One other marriage, to Frank Reynolds, a journalist, Republican marketing campaign aide and lobbyist, additionally led to divorce. Alongside together with her son Clark, she is survived by her associate, Bob Kemble; three different sons, Kurt Wurzberger, Dean Wurzberger and Michael Reynolds; and 4 grandchildren.
Again in Boise, Ms. Reynolds obtained a job because the host of a daytime speak present. Just a few years later she moved to San Francisco, ultimately becoming a member of Governor Reagan’s workers.
After Reagan’s unsuccessful 1976 presidential marketing campaign, Ms. Reynolds went to work for the constructing supplies firm Boise Cascade as its head of presidency relations. She later held the identical job for the producer Bendix, the place she stayed — other than a six-month depart of absence in 1980 to work on Reagan’s White Home transition — till 1983, when she left to affix Ms. Wexler.

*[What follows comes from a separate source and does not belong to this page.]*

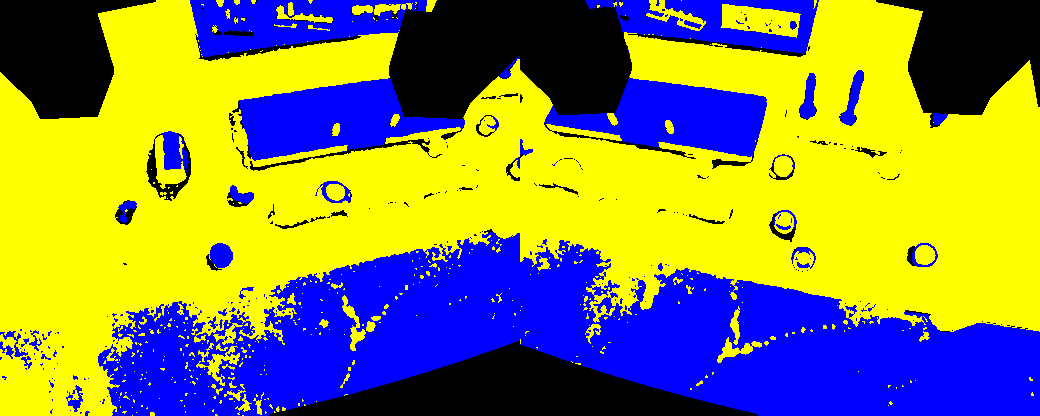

In 1981, Reagan named her the U.S. consultant to the United Nations Fee on the Standing of Ladies, a part-time function that took her a number of occasions to Africa. She fell in love with the continent and particularly its prehistory; after changing into associates with the paleoanthropologist Richard Leakey, she joined him on a number of of his digs within the Rift Valley, in japanese Africa.
She and Ms. Wexler offered their agency in 1990, and shortly after, Ms. Reynolds moved to Santa Fe.